Kecerdasan kita mengelola perbedaan kembali diuji. Beberapa hari terakhir ini marak berita tentang sekelompok orang yang menamakannya dirinya menganut ajaran Al-Qiyadah Al-Islamiyah dan Alquran Suci. Pada yang pertama, polisi telah bertindak.
Tokoh dan pengurus teras kelompok itu telah dicokok. Polisi berencana menimpakan pasal penodaan agama yang memang ada dalam Kitab Undang-undang Hukum Pidana. Sedang terhadap yang kedua, polisi belum mengambil tindakan apa-apa.

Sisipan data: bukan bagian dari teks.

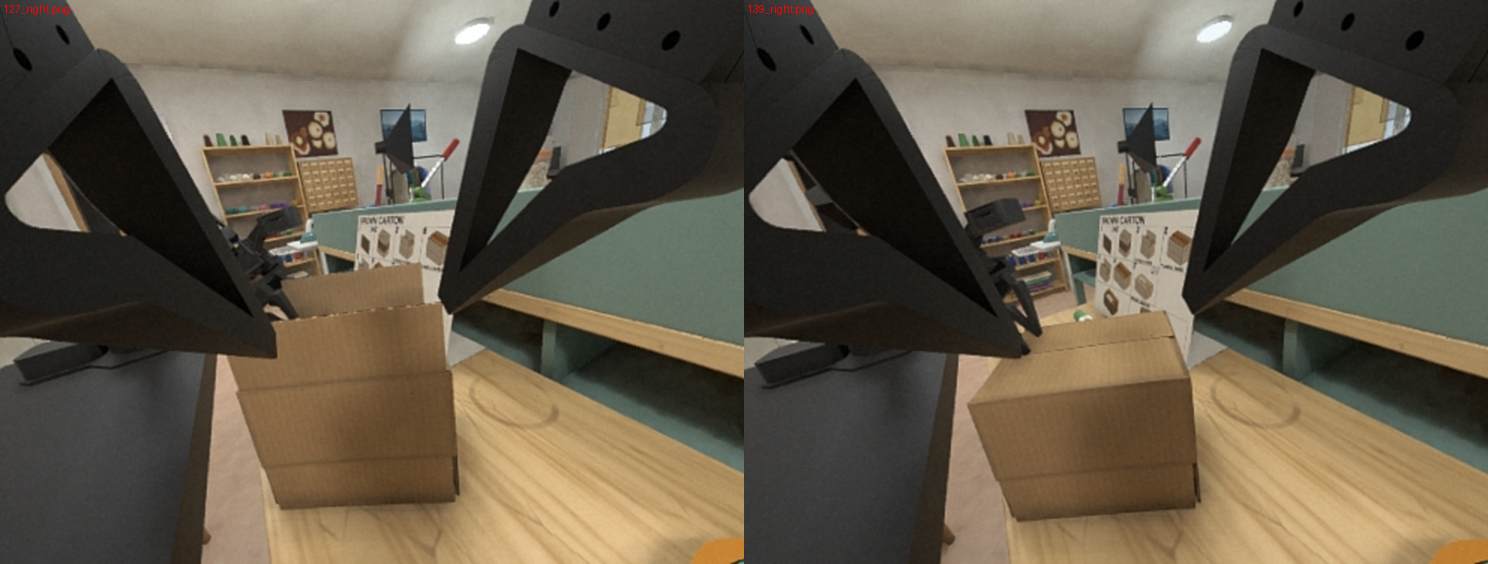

Karena selain masih belum jelas duduk soal aliran ini dalam konstelasi agama-agama yang diakui negara, tokoh, dan elit pengurus kelompok ini pun belum menampakkan diri.
Implikasi kemunculan dua ajaran ini sudah jelas. Banyak orang tua dan kerabat anggota dua ajaran ini menyalurkan keluhannya. Sebagaimana terekam media massa, ada orang tua dan kerabat yang merasa anak dan saudaranya berubah perangainya sejak bergabung dengan kelompok ajaran itu. Bahkan ada yang sudah beberapa hari menghilang atau memisahkan diri dari keluarga dan kerabatnya. Mereka yang bergabung ke kelompok-kelompok ini mayoritas anak muda dan mahasiswa. Pada kelompok Al-Qiyadah lebih banyak pria, sedang pada kelompok Alquran Suci yang bergabung lebih banyak wanita.Para ahli ilmu-ilmu sosial dan humaniora mestinya urun rembug di soal ini.
Fenomena maraknya anak-anak muda terpelajar masuk ke kelompok itu perlu dibaca secara terang-berderang. Dengan begitu, apa pun kebijakan dan tindakan yang akan diambil akan berbasis pengetahuan ilmiah, masuk akal, jauh dari sikap emosional, dan bersifat menyeluruh. Ini gejala apa? Adakah hubungannya dengan latar sosial-budaya tertentu, misalnya kemiskinan, disorientasi di tengah gempuran globalisasi, atau bahkan melemahnya kepercayaan pada ajaran-ajaran agama mainstream? Atau, ini lebih pada gejala lemahnya negara mengingat sejak dulu juga ajaran-ajaran "sempalan" semacam ini juga sudah ada?Kecerdasan kita diuji lantaran di beberapa tempat sudah muncul gejala menakutkan. Ada kelompok yang merasa benar dan entah dari mana legalitas dan legitimasi didapatkannya telah melakukan tindakan main hakim sendiri terhadap para pengikut kelompok Al-Qiyadah.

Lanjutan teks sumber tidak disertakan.